I was sent to the hospital where they did my surgery and I stayed there in the ICU for about a week and a half. I was sent to Shriners Hospital in Chicago where I spent three months doing intense rehab trying to regain as much function as I can. I regained a lot of sensation and function, basically learned how to be myself again.

Eventually I gained enough independence and I was able to go home. Before my accident I hadn’t really understood why people were in wheelchairs. I had never heard of a spinal cord injury. I didn’t think I’d ever end up in a wheelchair so I didn’t really care enough to learn about it.  There are not just physical barriers to being in a wheelchair,

there are a lot more mental and emotional issues to deal with. When my accident happened I didn’t really have an emotional reaction. I was always cracking jokes, pretending nothing was happening, trying to just be normal. One specific thing I remember was being wheeled into the ambulance; I was pretty hungry at the time so I asked if we could stop at Subway on the way to the hospital.

The dude in the ambulance thought I was crazy.

Once I came home from the hospital, I moved to a new school that was a little closer. I was a little afraid. I was a new student, I didn’t really know many people. I wasn’t sure how they were going to react because they didn’t know me, my story or what happened to me. All they knew was that I was a kid in a wheelchair. On my first day, I could tell that people were uncomfortable and didn’t know how to act around me. So I just made a bunch of wheelchair jokes, at first they were kind of shocked but they were more relaxed after that. I made a lot of friends that year and got a lot of questions. They were all the normal wheelchair questions: Why are you in a wheelchair? Can you walk? Are you ever going to walk again? Are your legs broken?

I gave them all simple answers but as the year went on people began asking more in-depth and thought-provoking questions; ones I didn’t have the answers too. One question really stood out to me, it really made me think. A kid I really didn’t know well said, “If you could go back and not be in a wheelchair would you do it?” for people without spinal cord injuries or not in a wheelchair the obvious answer would be, “yes of course”.  When he asked me, I didn’t have an answer so I just said I’ll have to think about it. I really did think about it, I thought about that question a lot. 

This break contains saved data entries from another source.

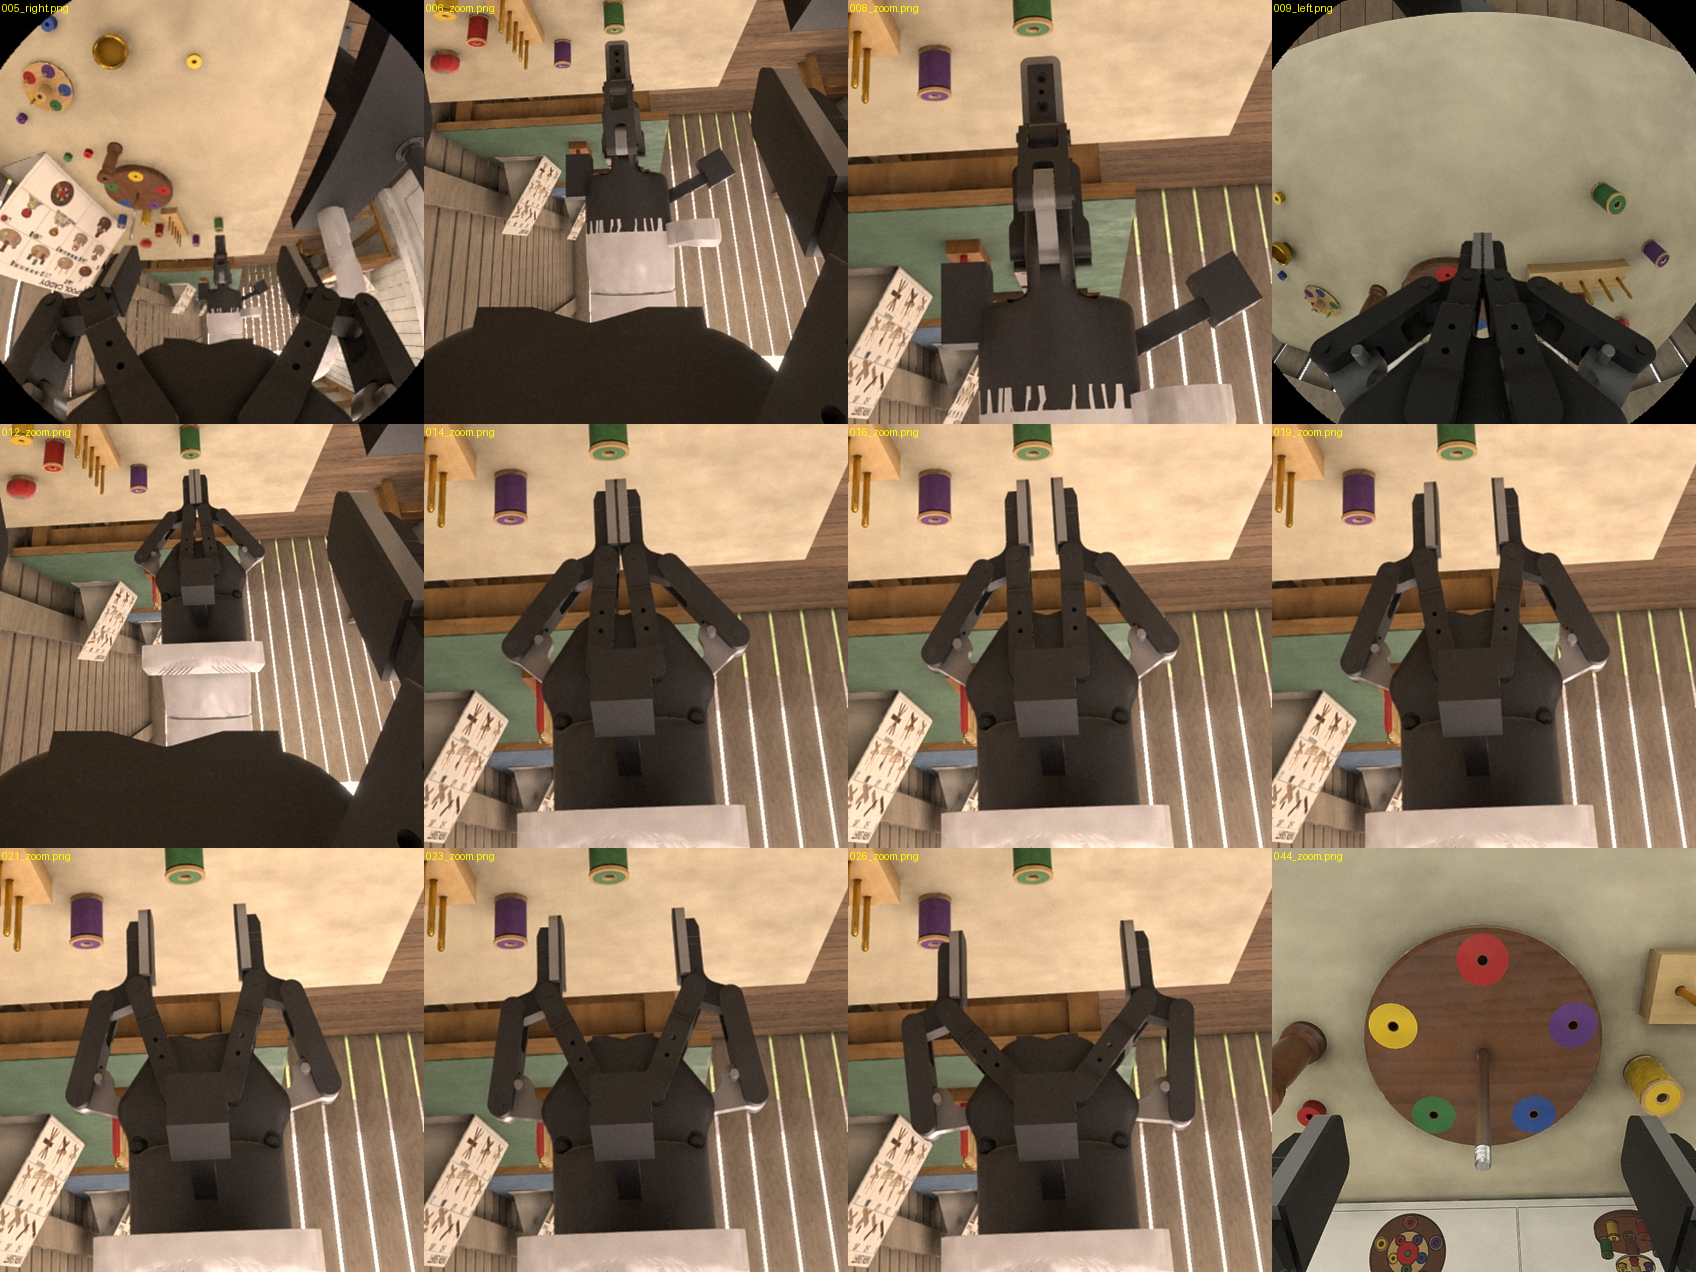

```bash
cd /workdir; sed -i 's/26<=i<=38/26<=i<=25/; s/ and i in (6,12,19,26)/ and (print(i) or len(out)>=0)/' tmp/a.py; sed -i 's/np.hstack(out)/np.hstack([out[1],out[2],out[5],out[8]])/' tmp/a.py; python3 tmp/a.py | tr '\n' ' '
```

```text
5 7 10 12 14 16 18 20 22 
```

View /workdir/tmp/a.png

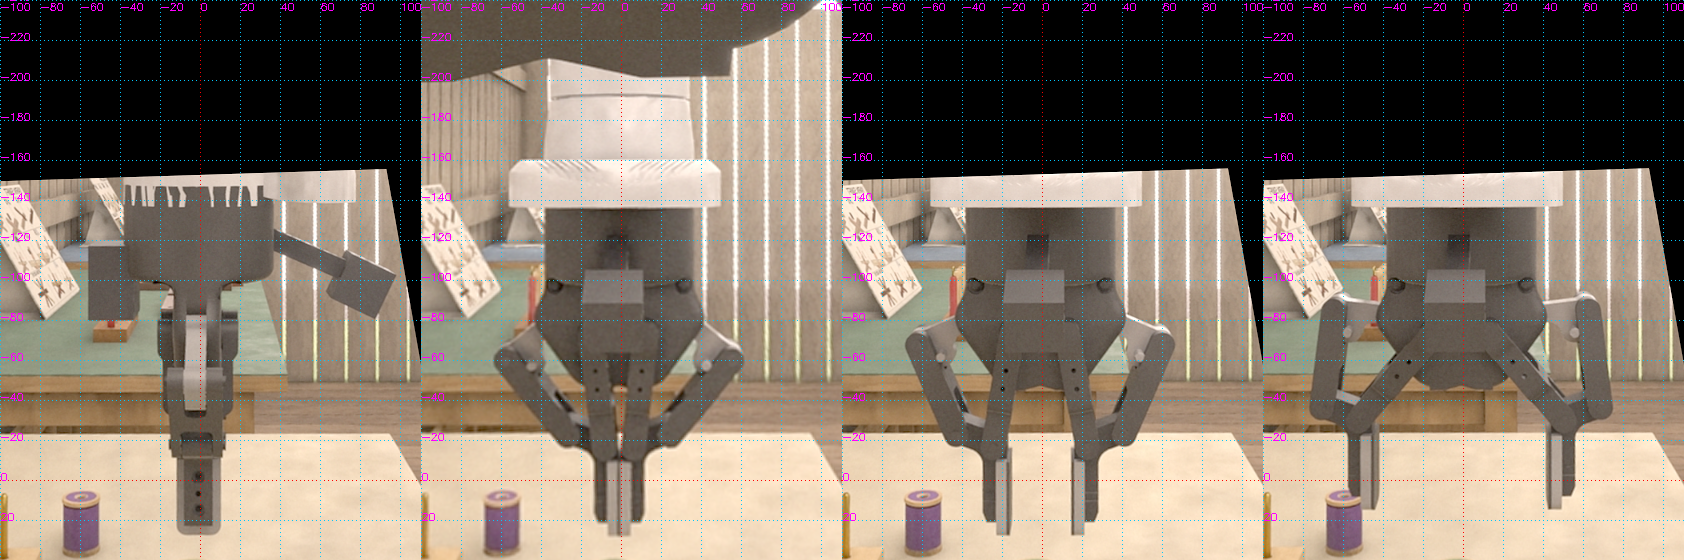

My answer to that kid’s question: No, I wouldn’t go back. I thought about what my perspective on life was before my accident, what my goals in life were.  All I really ever wanted to do was be better than everyone else, have more money, be better looking.

I wanted people to wish they were me. I believed if you could do that, you had truly succeeded in life.

I thought about perspective a lot. How we each live our lives through our own perspective. For the most part, you always live in the same perspective. I wouldn’t go back and not be in a wheelchair because I realized that the day of my accident I was given the gift of a second chance at life to live through a different perspective.

Recently I was having a particularly hard time in life. I kept seeing all my friends and people in my life progressing and doing great things and I wasn’t really doing much.I’m 18 and I graduated from high school, but I don’t have a car, a license, a job and I haven’t really been doing anything with my life.

After my accident people would make comments like, “being in a wheelchair must suck” or “what are you really going to do in life?” these comments eventually began to sink in and bother me. But I realized that life is not a competition. Move at the pace you make it, it may be slow or fast but it’s whatever you want. I was letting others define what my life was going to be but my life cannot be defined by those who have not lived it.

My perspective has changed immensely. In the years after my accident, I now understand life is not to be better or have more money than everyone else. Real success is the positive impact you make on lives around you.